In a deft psychological touch by Stevenson, David falls into the kidnapping trap for two convincingly realistic reasons. The first is that, while Ebenezer is something of a storybook villain - a ragged, mean and miserly old man living in a run-down house - Captain Hoseason is a respectable-seeming man with polite and hospitable manners. To David, he must seem a welcome contrast to Ebenezer, to such an extent that he is eager to assume that he is a good man. The second reason is that Hoseason quietly warns David that Ebenezer “means mischief,” and invites him aboard the Covenant in order to tell him more. Thus Hoseason has all the appearance of being an ally for David against a common enemy, Ebenezer. However, David makes a serious mistake in leaving Hoseason and Ebenezer alone in conversation while going off to look at the ship. Overcome by the heat in Hoseason’s room, David is drawn instead to an essentially childish activity, which helps to blind him to the fact that his life and liberty are at risk.
The reader, in another example of foreshadowing, has been warned of the fate that awaits David on board the Covenant by hearing Ransome’s account of the brutalities of the crew and the wound that he received from Mr. Shuan.

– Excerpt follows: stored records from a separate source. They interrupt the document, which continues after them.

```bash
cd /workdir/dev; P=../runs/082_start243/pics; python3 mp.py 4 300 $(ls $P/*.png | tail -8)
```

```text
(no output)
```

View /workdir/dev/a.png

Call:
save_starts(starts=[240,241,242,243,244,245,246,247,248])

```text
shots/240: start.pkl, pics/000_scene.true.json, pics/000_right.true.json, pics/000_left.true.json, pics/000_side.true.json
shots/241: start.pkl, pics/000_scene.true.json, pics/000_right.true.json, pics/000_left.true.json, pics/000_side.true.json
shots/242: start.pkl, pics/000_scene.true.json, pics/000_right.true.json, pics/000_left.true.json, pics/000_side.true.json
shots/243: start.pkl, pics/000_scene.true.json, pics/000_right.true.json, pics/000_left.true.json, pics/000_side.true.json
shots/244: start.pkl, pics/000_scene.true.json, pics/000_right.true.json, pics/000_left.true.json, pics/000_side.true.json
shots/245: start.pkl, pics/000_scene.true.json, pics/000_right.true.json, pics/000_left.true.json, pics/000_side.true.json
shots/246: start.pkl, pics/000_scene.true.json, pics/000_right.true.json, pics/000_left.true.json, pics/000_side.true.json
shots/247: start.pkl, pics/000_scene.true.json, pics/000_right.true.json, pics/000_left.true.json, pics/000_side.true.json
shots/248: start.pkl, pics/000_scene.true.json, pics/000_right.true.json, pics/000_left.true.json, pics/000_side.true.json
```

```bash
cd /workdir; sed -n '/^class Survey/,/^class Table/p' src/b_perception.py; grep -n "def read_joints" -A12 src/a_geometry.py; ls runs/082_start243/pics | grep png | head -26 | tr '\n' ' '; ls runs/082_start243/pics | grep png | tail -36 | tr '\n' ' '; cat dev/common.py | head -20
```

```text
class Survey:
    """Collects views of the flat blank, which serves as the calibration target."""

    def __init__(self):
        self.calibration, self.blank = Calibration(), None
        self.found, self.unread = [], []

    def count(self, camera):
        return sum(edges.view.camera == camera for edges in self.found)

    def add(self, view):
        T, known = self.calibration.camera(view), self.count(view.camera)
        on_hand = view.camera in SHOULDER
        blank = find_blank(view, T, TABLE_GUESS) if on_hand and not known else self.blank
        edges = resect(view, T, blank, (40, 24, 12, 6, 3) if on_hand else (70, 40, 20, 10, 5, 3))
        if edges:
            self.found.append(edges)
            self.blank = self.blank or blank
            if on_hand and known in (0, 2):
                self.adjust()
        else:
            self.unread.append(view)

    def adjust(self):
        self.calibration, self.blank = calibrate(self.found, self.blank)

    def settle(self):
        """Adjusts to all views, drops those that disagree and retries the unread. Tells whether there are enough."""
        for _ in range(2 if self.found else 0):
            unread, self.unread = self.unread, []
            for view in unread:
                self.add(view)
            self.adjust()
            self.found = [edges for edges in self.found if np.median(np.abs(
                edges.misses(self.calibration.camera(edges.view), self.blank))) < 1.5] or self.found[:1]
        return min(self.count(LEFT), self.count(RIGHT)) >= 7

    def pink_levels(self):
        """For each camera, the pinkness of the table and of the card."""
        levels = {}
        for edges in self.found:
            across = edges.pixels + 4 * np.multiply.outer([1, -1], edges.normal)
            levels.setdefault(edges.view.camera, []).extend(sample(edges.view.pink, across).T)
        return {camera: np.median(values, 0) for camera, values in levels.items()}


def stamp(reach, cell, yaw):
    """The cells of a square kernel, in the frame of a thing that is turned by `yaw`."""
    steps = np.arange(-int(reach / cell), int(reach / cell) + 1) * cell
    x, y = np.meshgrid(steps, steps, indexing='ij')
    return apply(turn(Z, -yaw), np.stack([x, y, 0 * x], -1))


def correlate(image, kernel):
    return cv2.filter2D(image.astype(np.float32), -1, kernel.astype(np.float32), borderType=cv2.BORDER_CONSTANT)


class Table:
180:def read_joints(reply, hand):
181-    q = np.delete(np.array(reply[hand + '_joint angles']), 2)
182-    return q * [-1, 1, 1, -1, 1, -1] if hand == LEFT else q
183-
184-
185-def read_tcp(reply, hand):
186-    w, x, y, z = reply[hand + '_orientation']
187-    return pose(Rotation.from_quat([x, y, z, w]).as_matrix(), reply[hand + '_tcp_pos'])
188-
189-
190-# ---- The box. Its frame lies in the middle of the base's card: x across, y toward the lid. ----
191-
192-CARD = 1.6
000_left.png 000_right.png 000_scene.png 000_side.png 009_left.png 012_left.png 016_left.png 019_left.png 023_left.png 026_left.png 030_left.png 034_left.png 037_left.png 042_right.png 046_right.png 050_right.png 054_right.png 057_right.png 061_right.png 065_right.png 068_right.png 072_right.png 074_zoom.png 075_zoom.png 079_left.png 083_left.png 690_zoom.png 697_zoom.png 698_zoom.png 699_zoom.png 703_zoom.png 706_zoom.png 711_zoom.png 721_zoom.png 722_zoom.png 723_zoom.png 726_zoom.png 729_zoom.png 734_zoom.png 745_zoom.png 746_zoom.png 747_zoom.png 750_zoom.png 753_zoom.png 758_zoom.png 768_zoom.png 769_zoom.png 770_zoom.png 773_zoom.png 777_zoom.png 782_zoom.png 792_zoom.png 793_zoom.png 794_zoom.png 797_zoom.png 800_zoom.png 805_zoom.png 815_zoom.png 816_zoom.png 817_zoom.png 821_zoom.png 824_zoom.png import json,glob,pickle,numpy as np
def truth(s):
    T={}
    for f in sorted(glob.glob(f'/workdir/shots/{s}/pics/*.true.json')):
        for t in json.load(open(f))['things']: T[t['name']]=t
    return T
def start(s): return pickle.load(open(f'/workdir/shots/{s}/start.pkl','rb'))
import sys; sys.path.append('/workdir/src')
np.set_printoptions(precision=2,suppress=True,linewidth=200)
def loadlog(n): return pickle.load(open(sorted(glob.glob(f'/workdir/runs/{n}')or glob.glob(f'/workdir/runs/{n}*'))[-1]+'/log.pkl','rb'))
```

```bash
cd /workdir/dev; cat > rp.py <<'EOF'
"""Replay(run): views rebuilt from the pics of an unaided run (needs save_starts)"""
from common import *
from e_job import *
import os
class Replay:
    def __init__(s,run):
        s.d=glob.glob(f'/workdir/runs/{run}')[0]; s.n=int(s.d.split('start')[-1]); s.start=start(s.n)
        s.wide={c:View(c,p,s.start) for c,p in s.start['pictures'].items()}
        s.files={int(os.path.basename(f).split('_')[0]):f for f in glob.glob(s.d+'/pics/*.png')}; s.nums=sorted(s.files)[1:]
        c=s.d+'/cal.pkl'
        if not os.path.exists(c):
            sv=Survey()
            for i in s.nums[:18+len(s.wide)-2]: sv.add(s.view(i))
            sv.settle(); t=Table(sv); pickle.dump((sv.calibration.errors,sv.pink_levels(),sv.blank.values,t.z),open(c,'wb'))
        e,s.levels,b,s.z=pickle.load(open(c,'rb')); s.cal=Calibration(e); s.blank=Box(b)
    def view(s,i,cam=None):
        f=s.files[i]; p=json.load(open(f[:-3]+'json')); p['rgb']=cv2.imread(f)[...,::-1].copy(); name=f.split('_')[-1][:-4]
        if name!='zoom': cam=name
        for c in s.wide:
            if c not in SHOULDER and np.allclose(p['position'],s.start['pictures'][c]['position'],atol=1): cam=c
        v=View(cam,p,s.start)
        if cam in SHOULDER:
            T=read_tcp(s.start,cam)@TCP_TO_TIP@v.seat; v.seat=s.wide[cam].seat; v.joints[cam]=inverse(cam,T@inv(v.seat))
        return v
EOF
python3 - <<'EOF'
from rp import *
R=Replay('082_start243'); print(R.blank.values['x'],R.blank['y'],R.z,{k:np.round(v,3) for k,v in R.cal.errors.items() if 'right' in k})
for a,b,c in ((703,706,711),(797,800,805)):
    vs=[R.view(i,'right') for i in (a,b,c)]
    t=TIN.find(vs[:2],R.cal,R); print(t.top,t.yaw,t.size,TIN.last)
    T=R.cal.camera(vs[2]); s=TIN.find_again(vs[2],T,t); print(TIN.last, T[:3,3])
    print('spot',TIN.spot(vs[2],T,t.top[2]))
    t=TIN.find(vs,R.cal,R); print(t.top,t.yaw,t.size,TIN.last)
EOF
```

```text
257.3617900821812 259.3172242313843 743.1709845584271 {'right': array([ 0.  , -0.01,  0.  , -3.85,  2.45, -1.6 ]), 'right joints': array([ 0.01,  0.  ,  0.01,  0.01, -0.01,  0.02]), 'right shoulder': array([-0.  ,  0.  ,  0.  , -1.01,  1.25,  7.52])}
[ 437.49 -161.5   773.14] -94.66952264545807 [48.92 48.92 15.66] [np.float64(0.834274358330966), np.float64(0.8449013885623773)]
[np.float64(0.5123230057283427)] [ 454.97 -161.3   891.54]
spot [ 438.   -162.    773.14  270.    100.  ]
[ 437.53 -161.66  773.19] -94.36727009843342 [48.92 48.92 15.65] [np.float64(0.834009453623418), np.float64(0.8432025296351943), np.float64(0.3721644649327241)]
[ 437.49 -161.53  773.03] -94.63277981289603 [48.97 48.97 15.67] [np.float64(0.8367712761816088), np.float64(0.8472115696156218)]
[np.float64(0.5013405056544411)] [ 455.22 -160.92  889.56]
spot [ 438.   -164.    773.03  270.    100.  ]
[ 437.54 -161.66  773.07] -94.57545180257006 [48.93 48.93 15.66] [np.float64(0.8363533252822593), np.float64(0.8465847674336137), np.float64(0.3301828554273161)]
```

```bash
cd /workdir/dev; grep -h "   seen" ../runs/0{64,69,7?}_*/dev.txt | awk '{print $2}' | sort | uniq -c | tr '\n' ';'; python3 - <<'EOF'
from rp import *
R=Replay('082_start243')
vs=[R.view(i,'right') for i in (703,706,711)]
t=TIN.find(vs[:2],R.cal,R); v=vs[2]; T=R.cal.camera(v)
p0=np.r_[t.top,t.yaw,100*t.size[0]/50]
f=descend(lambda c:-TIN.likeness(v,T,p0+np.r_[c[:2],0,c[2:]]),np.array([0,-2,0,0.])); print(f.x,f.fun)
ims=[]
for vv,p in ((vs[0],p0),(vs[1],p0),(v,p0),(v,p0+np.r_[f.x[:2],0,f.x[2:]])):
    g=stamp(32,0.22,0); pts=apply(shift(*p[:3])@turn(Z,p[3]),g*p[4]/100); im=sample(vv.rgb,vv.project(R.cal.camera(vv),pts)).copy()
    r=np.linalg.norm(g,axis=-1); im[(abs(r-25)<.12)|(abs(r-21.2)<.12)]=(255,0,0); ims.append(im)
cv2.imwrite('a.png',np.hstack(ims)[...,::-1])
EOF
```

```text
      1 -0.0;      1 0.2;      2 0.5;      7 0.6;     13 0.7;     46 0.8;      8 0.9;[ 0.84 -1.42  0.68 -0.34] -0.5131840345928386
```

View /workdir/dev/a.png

The name of the ship, the Covenant, merits some discussion. A covenant is a one-way agreement or promise (the agreement or promise is binding on the covenanter but not on the recipient). Hoseason and the crew of the Covenant keep, and break, certain promises. In tricking David into coming aboard the ship, Hoseason breaks an unspoken covenant that was traditionally held dear in Scotland (and that Stevenson introduces later in the novel in the episode with James of the Glens) - that of hospitality to the stranger. Hoseason offers David “a bowl” of food or drink, tobacco, or anything he wishes, but he dishonors this covenant because his real motive is to lure David into his power. Hoseason also breaks the implicit covenant of common humanity that should prevent him from doing harm to David, who is little more than a boy. But neither of these spiritual covenants have any power over Hoseason because he has signed a worldly covenant with Ebenezer: to sell David into white slavery in the Carolinas. This is the one covenant that he intends to keep. It is governed by greed, not by humanity.
In the light of the slavery plot, it is noteworthy that Hoseason offers David various gifts from the Carolinas, such as Indian featherwork and tobacco. With these gifts, he is symbolically buying David’s liberty - and his innocence. Hoseason here takes on something of the flavor of the devil in a morality play, who tempts man with promises of worldly goods in exchange for his soul.
The name of Ransome, too, has symbolic resonance. The cabin boy has ransomed (exchanged) his innocence for the dubious rewards of his job on the Covenant.